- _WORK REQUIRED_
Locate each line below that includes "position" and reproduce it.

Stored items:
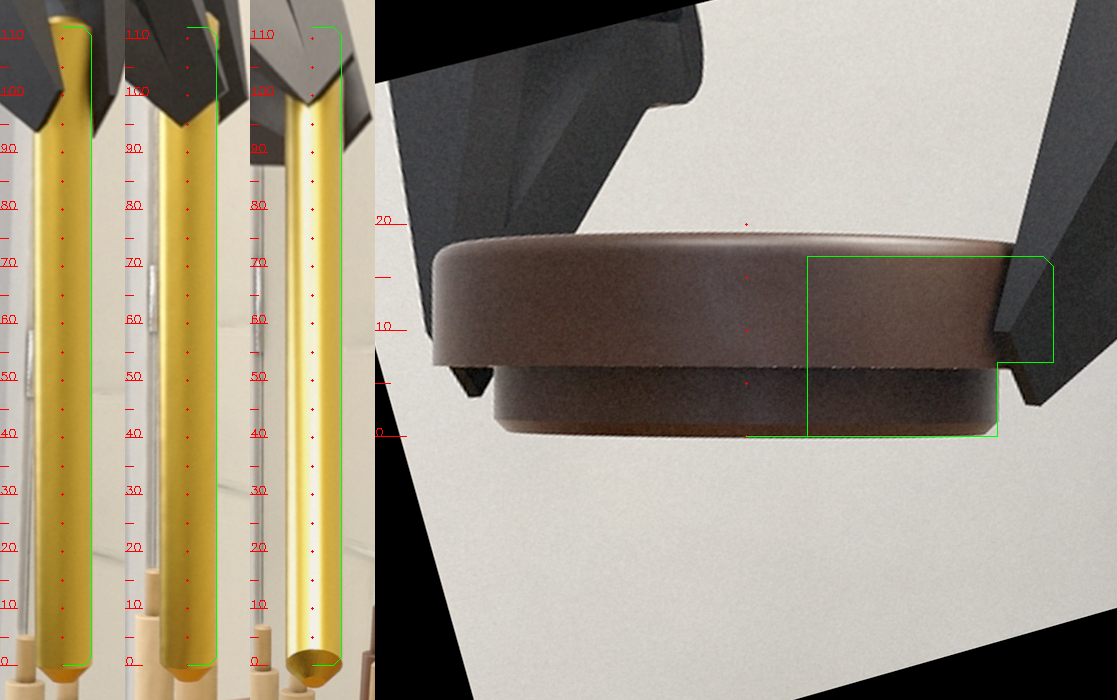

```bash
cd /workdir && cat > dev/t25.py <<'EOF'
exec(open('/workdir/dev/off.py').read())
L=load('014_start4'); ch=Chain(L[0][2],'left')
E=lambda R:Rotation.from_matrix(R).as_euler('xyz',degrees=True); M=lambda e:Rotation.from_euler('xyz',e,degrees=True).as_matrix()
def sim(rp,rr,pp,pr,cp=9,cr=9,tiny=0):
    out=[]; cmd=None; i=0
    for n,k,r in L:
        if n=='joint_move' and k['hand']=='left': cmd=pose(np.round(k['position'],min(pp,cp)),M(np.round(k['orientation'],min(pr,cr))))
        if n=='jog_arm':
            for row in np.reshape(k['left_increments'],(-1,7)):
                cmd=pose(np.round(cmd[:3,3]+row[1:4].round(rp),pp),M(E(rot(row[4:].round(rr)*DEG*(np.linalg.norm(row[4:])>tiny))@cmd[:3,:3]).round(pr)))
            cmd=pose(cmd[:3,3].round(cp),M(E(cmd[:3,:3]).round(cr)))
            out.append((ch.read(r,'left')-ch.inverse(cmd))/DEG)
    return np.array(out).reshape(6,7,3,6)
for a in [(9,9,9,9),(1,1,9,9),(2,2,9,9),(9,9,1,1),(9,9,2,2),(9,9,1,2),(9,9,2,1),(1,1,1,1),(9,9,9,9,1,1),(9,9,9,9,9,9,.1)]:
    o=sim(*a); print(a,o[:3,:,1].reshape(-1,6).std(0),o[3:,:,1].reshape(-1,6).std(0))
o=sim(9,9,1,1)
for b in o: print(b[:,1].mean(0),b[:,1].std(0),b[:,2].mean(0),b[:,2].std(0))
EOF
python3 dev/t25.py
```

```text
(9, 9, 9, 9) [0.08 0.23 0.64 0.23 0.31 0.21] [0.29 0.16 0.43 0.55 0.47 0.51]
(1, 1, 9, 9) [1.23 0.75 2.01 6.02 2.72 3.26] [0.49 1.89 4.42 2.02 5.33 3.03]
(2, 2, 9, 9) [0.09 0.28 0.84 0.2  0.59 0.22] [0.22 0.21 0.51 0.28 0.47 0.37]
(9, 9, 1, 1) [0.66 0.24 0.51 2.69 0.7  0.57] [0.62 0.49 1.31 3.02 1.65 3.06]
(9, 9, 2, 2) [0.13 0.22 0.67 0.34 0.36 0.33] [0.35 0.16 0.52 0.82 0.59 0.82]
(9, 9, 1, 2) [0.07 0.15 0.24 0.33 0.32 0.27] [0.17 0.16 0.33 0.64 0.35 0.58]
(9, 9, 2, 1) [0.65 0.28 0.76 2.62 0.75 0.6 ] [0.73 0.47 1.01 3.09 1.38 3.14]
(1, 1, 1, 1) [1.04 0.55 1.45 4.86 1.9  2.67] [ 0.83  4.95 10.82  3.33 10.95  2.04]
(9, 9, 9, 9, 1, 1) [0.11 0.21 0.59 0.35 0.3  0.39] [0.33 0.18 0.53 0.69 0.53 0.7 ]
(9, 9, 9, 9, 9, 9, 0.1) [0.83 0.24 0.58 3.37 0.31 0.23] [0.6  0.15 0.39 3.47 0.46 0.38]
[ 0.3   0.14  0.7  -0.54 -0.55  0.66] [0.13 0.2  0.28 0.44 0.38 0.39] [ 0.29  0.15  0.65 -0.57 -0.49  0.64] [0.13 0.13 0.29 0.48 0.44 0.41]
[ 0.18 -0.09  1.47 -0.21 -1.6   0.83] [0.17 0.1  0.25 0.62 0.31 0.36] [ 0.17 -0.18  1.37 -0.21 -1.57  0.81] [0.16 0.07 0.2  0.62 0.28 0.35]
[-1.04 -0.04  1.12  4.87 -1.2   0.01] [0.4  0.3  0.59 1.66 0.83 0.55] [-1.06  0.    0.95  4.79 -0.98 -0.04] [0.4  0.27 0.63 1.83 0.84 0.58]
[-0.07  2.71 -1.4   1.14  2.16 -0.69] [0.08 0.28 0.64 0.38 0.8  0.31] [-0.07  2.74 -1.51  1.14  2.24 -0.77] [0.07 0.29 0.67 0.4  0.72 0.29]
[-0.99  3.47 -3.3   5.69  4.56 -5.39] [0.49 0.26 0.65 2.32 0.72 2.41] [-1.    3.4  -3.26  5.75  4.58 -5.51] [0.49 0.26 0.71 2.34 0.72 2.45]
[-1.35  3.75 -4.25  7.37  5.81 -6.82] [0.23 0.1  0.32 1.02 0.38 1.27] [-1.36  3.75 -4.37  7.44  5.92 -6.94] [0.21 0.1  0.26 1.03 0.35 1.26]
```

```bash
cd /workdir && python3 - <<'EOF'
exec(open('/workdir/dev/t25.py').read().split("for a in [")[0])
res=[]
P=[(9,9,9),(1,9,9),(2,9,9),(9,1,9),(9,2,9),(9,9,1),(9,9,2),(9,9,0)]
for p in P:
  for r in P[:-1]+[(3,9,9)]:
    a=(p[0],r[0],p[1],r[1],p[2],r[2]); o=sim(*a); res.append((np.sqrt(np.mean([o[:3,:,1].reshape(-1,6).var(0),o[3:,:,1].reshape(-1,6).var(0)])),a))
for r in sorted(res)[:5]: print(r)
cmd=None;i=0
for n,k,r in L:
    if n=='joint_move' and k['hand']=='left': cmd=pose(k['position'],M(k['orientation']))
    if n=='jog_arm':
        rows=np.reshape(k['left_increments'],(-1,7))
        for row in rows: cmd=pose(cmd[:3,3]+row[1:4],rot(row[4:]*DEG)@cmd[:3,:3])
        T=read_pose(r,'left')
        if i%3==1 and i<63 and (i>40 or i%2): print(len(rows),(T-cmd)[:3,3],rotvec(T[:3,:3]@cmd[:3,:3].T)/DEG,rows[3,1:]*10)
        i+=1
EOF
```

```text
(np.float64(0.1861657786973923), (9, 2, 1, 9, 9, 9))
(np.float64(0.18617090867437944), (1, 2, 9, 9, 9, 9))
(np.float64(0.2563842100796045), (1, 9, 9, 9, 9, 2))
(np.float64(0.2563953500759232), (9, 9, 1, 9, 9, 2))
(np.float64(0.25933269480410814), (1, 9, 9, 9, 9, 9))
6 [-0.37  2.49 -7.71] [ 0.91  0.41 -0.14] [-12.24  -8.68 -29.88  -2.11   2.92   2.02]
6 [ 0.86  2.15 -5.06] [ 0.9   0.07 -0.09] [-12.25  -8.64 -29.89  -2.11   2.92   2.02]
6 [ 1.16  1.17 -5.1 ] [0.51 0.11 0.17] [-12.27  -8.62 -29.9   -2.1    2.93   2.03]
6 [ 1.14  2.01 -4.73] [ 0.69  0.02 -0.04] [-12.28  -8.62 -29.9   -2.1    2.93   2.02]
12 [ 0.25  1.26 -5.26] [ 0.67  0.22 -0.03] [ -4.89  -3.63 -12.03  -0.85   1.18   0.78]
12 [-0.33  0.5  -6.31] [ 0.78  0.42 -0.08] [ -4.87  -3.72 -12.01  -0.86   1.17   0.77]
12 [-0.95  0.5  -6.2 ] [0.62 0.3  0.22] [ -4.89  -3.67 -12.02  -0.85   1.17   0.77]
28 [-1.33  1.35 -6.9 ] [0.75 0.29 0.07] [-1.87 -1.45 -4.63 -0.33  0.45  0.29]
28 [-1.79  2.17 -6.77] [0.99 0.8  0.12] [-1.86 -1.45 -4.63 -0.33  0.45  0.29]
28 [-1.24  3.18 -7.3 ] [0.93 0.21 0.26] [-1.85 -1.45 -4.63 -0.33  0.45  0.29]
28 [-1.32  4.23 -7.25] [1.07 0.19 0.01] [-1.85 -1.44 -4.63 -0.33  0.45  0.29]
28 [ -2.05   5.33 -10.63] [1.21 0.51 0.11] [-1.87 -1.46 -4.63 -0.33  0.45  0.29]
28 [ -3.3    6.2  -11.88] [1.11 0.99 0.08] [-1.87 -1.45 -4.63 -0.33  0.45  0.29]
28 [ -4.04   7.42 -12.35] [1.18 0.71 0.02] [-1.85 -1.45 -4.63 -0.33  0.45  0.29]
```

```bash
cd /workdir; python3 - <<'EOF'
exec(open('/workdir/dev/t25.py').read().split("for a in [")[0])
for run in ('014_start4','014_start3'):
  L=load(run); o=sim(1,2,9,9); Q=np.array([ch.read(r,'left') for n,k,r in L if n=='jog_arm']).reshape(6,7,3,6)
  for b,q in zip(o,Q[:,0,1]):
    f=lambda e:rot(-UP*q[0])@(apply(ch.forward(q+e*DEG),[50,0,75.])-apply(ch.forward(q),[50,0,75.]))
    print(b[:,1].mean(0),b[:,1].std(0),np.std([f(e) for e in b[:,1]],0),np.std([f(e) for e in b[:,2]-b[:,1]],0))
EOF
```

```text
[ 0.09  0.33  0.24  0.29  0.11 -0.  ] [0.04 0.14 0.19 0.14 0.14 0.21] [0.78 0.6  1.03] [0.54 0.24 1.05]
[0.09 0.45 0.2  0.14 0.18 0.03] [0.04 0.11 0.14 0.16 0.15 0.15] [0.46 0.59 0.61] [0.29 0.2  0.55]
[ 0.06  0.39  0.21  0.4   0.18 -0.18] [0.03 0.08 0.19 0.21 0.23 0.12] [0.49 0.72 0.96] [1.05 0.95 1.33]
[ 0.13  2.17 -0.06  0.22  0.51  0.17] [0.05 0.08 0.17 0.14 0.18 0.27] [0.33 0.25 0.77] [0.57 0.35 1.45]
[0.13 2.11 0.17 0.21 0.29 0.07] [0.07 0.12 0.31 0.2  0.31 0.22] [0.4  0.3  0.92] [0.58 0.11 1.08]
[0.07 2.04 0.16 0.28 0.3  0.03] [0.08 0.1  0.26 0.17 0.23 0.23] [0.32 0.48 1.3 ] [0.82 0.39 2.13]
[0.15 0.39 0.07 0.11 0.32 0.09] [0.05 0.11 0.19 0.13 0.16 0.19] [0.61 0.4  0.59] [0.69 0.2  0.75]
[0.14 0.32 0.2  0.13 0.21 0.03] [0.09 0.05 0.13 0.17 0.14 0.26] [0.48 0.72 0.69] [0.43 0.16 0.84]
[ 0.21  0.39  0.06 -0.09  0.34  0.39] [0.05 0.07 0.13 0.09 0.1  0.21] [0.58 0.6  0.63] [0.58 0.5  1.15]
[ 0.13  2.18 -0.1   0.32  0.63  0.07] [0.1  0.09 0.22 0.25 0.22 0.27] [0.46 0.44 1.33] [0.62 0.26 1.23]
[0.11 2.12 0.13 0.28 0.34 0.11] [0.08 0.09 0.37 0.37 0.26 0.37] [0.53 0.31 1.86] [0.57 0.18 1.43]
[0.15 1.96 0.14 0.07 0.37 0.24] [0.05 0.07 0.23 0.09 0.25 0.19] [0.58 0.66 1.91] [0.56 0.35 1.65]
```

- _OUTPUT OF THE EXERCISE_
        if n=='joint_move' and k['hand']=='left': cmd=pose(np.round(k['position'],min(pp,cp)),M(np.round(k['orientation'],min(pr,cr))))
    if n=='joint_move' and k['hand']=='left': cmd=pose(k['position'],M(k['orientation']))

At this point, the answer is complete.